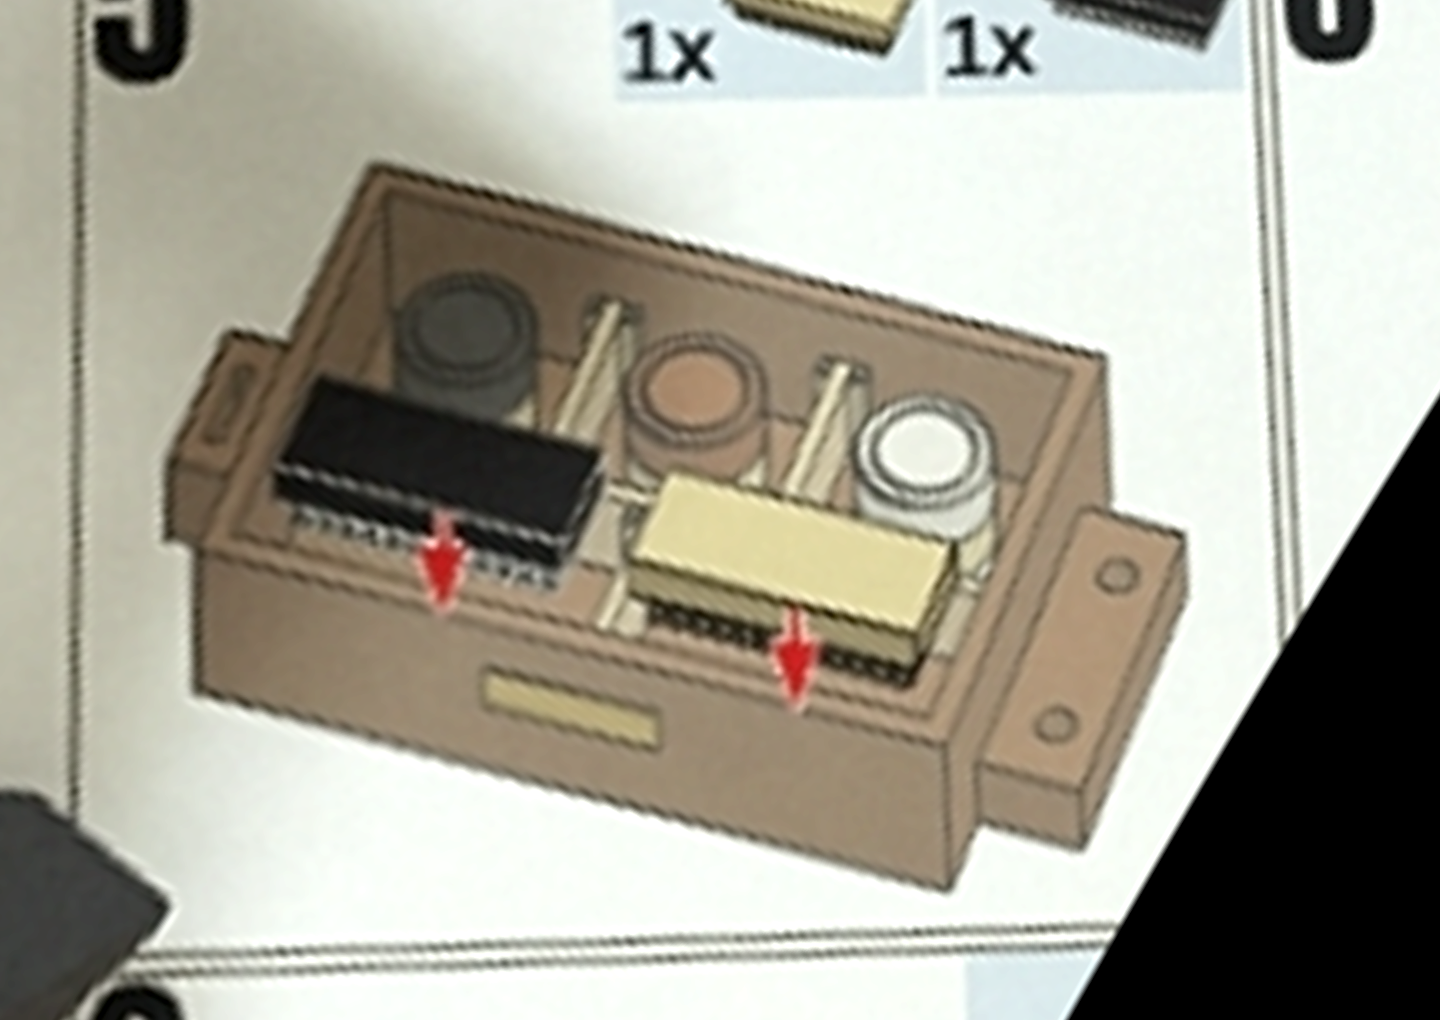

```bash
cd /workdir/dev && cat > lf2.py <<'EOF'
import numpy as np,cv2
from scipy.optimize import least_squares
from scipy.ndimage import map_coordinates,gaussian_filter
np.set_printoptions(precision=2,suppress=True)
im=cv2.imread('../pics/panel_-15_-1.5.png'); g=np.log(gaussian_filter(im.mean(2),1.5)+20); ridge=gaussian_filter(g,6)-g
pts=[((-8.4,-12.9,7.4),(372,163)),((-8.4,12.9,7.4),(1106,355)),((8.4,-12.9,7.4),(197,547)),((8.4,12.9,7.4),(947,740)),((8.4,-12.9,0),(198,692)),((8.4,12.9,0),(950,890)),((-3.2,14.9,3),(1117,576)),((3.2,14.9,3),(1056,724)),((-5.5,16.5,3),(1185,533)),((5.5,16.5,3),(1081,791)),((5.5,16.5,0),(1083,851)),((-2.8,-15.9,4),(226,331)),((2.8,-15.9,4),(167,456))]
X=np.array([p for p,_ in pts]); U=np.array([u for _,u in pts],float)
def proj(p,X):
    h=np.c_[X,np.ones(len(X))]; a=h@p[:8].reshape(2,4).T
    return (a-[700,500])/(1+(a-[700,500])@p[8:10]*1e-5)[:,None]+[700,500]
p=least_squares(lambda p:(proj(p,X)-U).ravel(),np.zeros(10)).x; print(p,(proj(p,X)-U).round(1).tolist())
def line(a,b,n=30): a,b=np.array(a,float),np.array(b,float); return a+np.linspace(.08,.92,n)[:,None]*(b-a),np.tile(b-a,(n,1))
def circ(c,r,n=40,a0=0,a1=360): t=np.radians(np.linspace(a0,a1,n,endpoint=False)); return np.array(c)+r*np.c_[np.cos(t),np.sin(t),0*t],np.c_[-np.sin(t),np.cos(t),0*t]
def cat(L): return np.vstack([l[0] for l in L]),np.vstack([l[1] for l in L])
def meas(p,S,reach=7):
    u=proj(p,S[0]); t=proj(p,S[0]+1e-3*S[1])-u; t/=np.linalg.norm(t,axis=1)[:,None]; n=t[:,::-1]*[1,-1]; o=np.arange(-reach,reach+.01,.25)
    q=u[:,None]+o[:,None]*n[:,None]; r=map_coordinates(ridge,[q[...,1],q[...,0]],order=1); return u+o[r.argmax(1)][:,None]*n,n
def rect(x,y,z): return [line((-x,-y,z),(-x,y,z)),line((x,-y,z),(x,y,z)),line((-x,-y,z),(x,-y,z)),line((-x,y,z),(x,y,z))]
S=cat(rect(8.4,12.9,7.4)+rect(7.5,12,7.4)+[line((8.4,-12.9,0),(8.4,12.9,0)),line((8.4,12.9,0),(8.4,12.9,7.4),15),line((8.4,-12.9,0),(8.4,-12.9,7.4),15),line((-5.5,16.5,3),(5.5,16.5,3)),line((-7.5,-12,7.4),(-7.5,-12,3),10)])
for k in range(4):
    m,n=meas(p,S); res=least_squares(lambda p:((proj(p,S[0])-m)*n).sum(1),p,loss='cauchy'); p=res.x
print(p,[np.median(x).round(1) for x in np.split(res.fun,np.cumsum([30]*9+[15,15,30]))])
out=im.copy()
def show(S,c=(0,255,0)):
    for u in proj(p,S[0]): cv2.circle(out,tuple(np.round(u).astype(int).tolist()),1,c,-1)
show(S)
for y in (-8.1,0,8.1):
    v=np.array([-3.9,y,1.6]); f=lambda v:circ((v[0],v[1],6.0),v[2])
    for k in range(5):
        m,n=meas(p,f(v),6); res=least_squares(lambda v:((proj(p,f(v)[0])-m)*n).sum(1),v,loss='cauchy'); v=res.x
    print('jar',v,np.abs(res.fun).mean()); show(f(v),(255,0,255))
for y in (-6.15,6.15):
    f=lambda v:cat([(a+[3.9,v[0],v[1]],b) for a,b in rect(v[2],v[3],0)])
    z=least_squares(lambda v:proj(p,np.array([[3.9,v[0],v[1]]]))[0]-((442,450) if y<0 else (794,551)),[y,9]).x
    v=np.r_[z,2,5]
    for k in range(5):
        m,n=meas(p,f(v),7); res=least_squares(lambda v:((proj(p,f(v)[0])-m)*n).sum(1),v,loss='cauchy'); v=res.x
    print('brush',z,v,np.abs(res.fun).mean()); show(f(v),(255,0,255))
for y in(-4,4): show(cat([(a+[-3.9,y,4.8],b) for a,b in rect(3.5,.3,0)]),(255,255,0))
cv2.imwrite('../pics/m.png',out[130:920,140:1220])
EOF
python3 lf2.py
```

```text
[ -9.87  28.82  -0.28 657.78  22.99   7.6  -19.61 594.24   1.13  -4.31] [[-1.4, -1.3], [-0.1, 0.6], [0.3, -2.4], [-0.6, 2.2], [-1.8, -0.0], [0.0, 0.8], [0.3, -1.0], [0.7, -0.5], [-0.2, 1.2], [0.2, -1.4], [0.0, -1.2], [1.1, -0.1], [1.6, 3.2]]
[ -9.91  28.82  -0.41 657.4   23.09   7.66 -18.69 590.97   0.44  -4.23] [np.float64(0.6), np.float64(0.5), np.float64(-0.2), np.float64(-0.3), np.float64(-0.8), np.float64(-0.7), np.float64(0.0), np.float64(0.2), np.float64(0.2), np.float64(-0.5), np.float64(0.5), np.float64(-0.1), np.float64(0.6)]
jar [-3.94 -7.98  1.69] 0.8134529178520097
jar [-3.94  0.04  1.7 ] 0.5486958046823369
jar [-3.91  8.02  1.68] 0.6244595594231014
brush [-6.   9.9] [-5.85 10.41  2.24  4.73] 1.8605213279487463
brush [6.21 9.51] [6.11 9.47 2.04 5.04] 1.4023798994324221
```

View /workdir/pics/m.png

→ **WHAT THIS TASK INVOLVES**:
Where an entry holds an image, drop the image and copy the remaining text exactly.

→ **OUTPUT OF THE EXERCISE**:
```bash
cd /workdir/dev && cat > lf2.py <<'EOF'
import numpy as np,cv2
from scipy.optimize import least_squares
from scipy.ndimage import map_coordinates,gaussian_filter
np.set_printoptions(precision=2,suppress=True)
im=cv2.imread('../pics/panel_-15_-1.5.png'); g=np.log(gaussian_filter(im.mean(2),1.5)+20); ridge=gaussian_filter(g,6)-g
pts=[((-8.4,-12.9,7.4),(372,163)),((-8.4,12.9,7.4),(1106,355)),((8.4,-12.9,7.4),(197,547)),((8.4,12.9,7.4),(947,740)),((8.4,-12.9,0),(198,692)),((8.4,12.9,0),(950,890)),((-3.2,14.9,3),(1117,576)),((3.2,14.9,3),(1056,724)),((-5.5,16.5,3),(1185,533)),((5.5,16.5,3),(1081,791)),((5.5,16.5,0),(1083,851)),((-2.8,-15.9,4),(226,331)),((2.8,-15.9,4),(167,456))]
X=np.array([p for p,_ in pts]); U=np.array([u for _,u in pts],float)
def proj(p,X):
    h=np.c_[X,np.ones(len(X))]; a=h@p[:8].reshape(2,4).T
    return (a-[700,500])/(1+(a-[700,500])@p[8:10]*1e-5)[:,None]+[700,500]
p=least_squares(lambda p:(proj(p,X)-U).ravel(),np.zeros(10)).x; print(p,(proj(p,X)-U).round(1).tolist())
def line(a,b,n=30): a,b=np.array(a,float),np.array(b,float); return a+np.linspace(.08,.92,n)[:,None]*(b-a),np.tile(b-a,(n,1))
def circ(c,r,n=40,a0=0,a1=360): t=np.radians(np.linspace(a0,a1,n,endpoint=False)); return np.array(c)+r*np.c_[np.cos(t),np.sin(t),0*t],np.c_[-np.sin(t),np.cos(t),0*t]
def cat(L): return np.vstack([l[0] for l in L]),np.vstack([l[1] for l in L])
def meas(p,S,reach=7):
    u=proj(p,S[0]); t=proj(p,S[0]+1e-3*S[1])-u; t/=np.linalg.norm(t,axis=1)[:,None]; n=t[:,::-1]*[1,-1]; o=np.arange(-reach,reach+.01,.25)
    q=u[:,None]+o[:,None]*n[:,None]; r=map_coordinates(ridge,[q[...,1],q[...,0]],order=1); return u+o[r.argmax(1)][:,None]*n,n
def rect(x,y,z): return [line((-x,-y,z),(-x,y,z)),line((x,-y,z),(x,y,z)),line((-x,-y,z),(x,-y,z)),line((-x,y,z),(x,y,z))]
S=cat(rect(8.4,12.9,7.4)+rect(7.5,12,7.4)+[line((8.4,-12.9,0),(8.4,12.9,0)),line((8.4,12.9,0),(8.4,12.9,7.4),15),line((8.4,-12.9,0),(8.4,-12.9,7.4),15),line((-5.5,16.5,3),(5.5,16.5,3)),line((-7.5,-12,7.4),(-7.5,-12,3),10)])
for k in range(4):
    m,n=meas(p,S); res=least_squares(lambda p:((proj(p,S[0])-m)*n).sum(1),p,loss='cauchy'); p=res.x
print(p,[np.median(x).round(1) for x in np.split(res.fun,np.cumsum([30]*9+[15,15,30]))])
out=im.copy()
def show(S,c=(0,255,0)):
    for u in proj(p,S[0]): cv2.circle(out,tuple(np.round(u).astype(int).tolist()),1,c,-1)
show(S)
for y in (-8.1,0,8.1):
    v=np.array([-3.9,y,1.6]); f=lambda v:circ((v[0],v[1],6.0),v[2])
    for k in range(5):
        m,n=meas(p,f(v),6); res=least_squares(lambda v:((proj(p,f(v)[0])-m)*n).sum(1),v,loss='cauchy'); v=res.x
    print('jar',v,np.abs(res.fun).mean()); show(f(v),(255,0,255))
for y in (-6.15,6.15):
    f=lambda v:cat([(a+[3.9,v[0],v[1]],b) for a,b in rect(v[2],v[3],0)])
    z=least_squares(lambda v:proj(p,np.array([[3.9,v[0],v[1]]]))[0]-((442,450) if y<0 else (794,551)),[y,9]).x
    v=np.r_[z,2,5]
    for k in range(5):
        m,n=meas(p,f(v),7); res=least_squares(lambda v:((proj(p,f(v)[0])-m)*n).sum(1),v,loss='cauchy'); v=res.x
    print('brush',z,v,np.abs(res.fun).mean()); show(f(v),(255,0,255))
for y in(-4,4): show(cat([(a+[-3.9,y,4.8],b) for a,b in rect(3.5,.3,0)]),(255,255,0))
cv2.imwrite('../pics/m.png',out[130:920,140:1220])
EOF
python3 lf2.py
```

```text
[ -9.87  28.82  -0.28 657.78  22.99   7.6  -19.61 594.24   1.13  -4.31] [[-1.4, -1.3], [-0.1, 0.6], [0.3, -2.4], [-0.6, 2.2], [-1.8, -0.0], [0.0, 0.8], [0.3, -1.0], [0.7, -0.5], [-0.2, 1.2], [0.2, -1.4], [0.0, -1.2], [1.1, -0.1], [1.6, 3.2]]
[ -9.91  28.82  -0.41 657.4   23.09   7.66 -18.69 590.97   0.44  -4.23] [np.float64(0.6), np.float64(0.5), np.float64(-0.2), np.float64(-0.3), np.float64(-0.8), np.float64(-0.7), np.float64(0.0), np.float64(0.2), np.float64(0.2), np.float64(-0.5), np.float64(0.5), np.float64(-0.1), np.float64(0.6)]
jar [-3.94 -7.98  1.69] 0.8134529178520097
jar [-3.94  0.04  1.7 ] 0.5486958046823369
jar [-3.91  8.02  1.68] 0.6244595594231014
brush [-6.   9.9] [-5.85 10.41  2.24  4.73] 1.8605213279487463
brush [6.21 9.51] [6.11 9.47 2.04 5.04] 1.4023798994324221
```

View /workdir/pics/m.png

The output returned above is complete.